La
secta de los precios estables
“Hoy no se fía, mañana sí”. Era frecuente encontrar
este rótulo en las tascas del viejo Madrid. Forma castiza de expresar la
negativa porque el mañana nunca llega, cuando llega ya es hoy. Algo similar
sucede con las previsiones económicas en los momentos de vacas flacas. Resulta
raro encontrar un gobierno, un organismo internacional o un servicio de
estudios que, a la hora de estimar la evolución de la economía, no diagnostique
para el siguiente año una mejora de la coyuntura económica. Mañana, el año
próximo la economía se recuperará. Pero el año que viene nunca llega, porque
será ya año actual. Todo consiste en ir a lo largo del ejercicio revisando a la
baja las previsiones y afirmar de nuevo que la recuperación se producirá el año
siguiente. Desde luego, alguna vez acertarán porque, antes o después, llegará
el punto de inflexión del ciclo económico.
En los
últimos tiempos la osadía del estamento económico ha llegado casi a su cénit.
Primero, convencidos de que la etapa expansiva no finalizaría nunca, muchos,
creyéndose Nietzsche, declararon la muerte de los ciclos y anunciaron el
crecimiento estable y perpetuo y más
tarde, cuando aparecieron los primeros síntomas de desaceleración, minimizaron
el problema. Se apresuraron a buscar algún acontecimiento político, el 11 de
septiembre por ejemplo, para echarle la culpa y anunciaron, cómo no, la
recuperación para el año siguiente. Economista español hubo que nada más
iniciarse la desaceleración escribió largo y tendido acerca de cómo habíamos
pasado de puntillas por la crisis. Tan de puntillas como que apenas había
comenzado.
La terca realidad, no obstante, dinamita los
castillos construidos en el aire. Recientemente, tanto la UE como la OCDE se
han visto obligadas a recortar a la baja una vez más las previsiones de
crecimiento asumiendo lo evidente: que estamos aún lejos de la recuperación, y
que en todo caso tendremos que situarla como siempre en “el año que viene si
Dios quiere”, tal como terminaba aquella columna del Hermano Lobo de la
transición.
El discurso
económico se ha hecho irresponsable, en el sentido de que los economistas y las
instituciones que les dan cobijo pueden equivocarse tantas veces como sea
necesario, sin que nadie se lo recrimine ni tengan que reconocer sus errores.
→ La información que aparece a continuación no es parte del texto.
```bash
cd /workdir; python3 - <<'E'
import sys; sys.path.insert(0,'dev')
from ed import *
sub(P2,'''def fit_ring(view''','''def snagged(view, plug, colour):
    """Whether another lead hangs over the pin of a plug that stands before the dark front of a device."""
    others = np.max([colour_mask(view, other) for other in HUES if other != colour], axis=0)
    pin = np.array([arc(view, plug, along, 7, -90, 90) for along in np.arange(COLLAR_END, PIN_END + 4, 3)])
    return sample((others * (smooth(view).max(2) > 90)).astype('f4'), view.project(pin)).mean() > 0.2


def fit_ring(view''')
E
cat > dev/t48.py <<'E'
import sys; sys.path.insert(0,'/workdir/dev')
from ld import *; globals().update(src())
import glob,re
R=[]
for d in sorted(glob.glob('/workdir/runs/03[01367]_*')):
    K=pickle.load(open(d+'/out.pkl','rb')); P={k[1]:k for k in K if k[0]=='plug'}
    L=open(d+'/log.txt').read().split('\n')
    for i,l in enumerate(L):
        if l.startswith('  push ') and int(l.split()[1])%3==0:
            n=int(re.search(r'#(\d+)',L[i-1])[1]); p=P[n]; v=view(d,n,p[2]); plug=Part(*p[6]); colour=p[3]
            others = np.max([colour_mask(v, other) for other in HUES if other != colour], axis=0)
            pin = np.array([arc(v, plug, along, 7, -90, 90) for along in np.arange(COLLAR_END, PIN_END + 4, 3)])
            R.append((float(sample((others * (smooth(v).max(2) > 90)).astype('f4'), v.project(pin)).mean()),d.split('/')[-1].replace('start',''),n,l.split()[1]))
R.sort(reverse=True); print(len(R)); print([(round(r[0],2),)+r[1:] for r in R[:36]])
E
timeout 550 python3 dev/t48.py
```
Es más, si al final aciertan, muchos de ellos, llenos de presunción, se
jactarán de ello olvidando las múltiples veces que se han equivocado. En
economía parece que vale todo. La ignorancia o la ausencia de argumentos se compensa con el desparpajo y el dogmatismo. La
irresponsabilidad, la falta de honestidad en los razonamientos y las ansias de
servir al señor que paga transforman la economía en apologética.
En nuestro
país, el discurso sobre la crisis se ha querido reducir a señalar que nuestras
tasas de crecimiento son más elevadas que las de los países de nuestro entorno.
Comparación socorrida aunque no por eso menos ambigua. Es cierto que nuestra
economía ha crecido más que la media europea y
más que la alemana o la francesa, pero también es verdad que países como
Portugal y Grecia han tenido un crecimiento similar (la tasa interanual media
de incremento del PIB en el periodo 1996-2001 se ha situado al igual que en
España ligeramente por encima del 3%) y el crecimiento de Irlanda ha sido mucho
mayor (una tasa interanual media del PIB superior al 9% para el mismo periodo).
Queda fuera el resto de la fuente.